Table 4 lists the statistical error metrics and the model fit of the stations, where the MAPE was between 4.54% and 7.15%, the MABE ranged from 14.7073 MJ·m⁻² to 27.1159 MJ·m⁻², the RMSE varied from 21.6252 MJ·m⁻² to 38.5571 MJ·m⁻², and all the correlation coefficients of the modelled and observed values were greater than 0.97. This showed that the monthly solar radiation simulated by the ACO-BPNN achieved high accuracy.

Based on comparative and validating analysis of the ACO-BPNN model, it was determined that the ACO-BPNN model had superior performance in estimating solar radiation compared to traditional models and could be applied to other 96 weather stations lacking observations.

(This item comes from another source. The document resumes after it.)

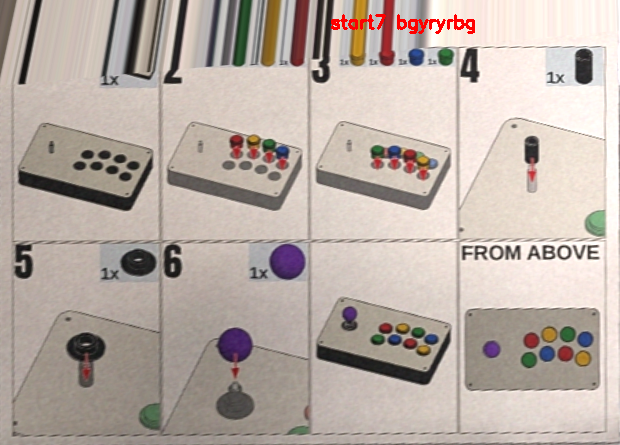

3.2. Spatial Patterns of Solar Radiation during Different Periods

Based on monthly solar radiation of 114 stations including 96 simulated weather stations and 18 observed radiation stations for the period 1982–2010, we obtained spatial patterns of solar radiation over NEC in the 1980s, 1990s, and 2000s by utilizing inverse distance weighting (IDW) interpolation method (Figure 6). This not only merged solar radiation information at each year into the corresponding decade but also satisfied the precondition of following intensity analysis.

On this basis, we classified solar radiation for different periods according to the established division standard (Table 2). As shown in Figure 7, higher levels of solar radiation resources appeared in the south and west of the study region, while lower ones occurred in the north and east. Overall, the solar radiation resources show a steady decreasing trend from the southwest to the northeast across the study region.

To acquire further detailed variations of solar radiation resources over NEC during the three periods, statistics on the areas of solar radiation resources at different levels during various time periods were calculated. The results in Table 5 highlight that the poor level area accounted for the largest proportion, while the area ratio of the abundant level was the smallest, and the area of normal and comparatively abundant levels accounted for the difference between the two from 1980s to 2000s. Compared to the 1980s, in the other decades the proportion of the normal level area was greater than the comparative level. The ratio of poor level area was more than 40% for all three periods, indicating that although the solar radiation resources presented an upward trend in recent years, the amount of resources was still relatively general overall.

3.3. Intensity Analysis of Spatiotemporal Dynamics of Solar Radiation

We analyzed the spatial pattern of solar radiation at each level, and the corresponding statistics results from 1982–2010 are reported in this section. The intensity analysis was introduced to analyze the dynamic changes of the solar radiation from three perspectives: time interval, category, and conversion. To achieve this, the ArcGIS software platform was used to obtain the solar radiation transition matrix at two time stages (the 1980s–1990s and 1990s–2000s), which was a prerequisite for intensity analysis. The transition matrix is displayed in Table 6.

The bold font refers to the variation of different levels of solar radiation from the 1980s to the 1990s, and the italicized font refers to the different solar radiation variation levels from the 1990s to the 2000s. On this basis, there is a further comprehensive analysis at the three levels consisting of time interval, category, and conversion for the table in the following sections.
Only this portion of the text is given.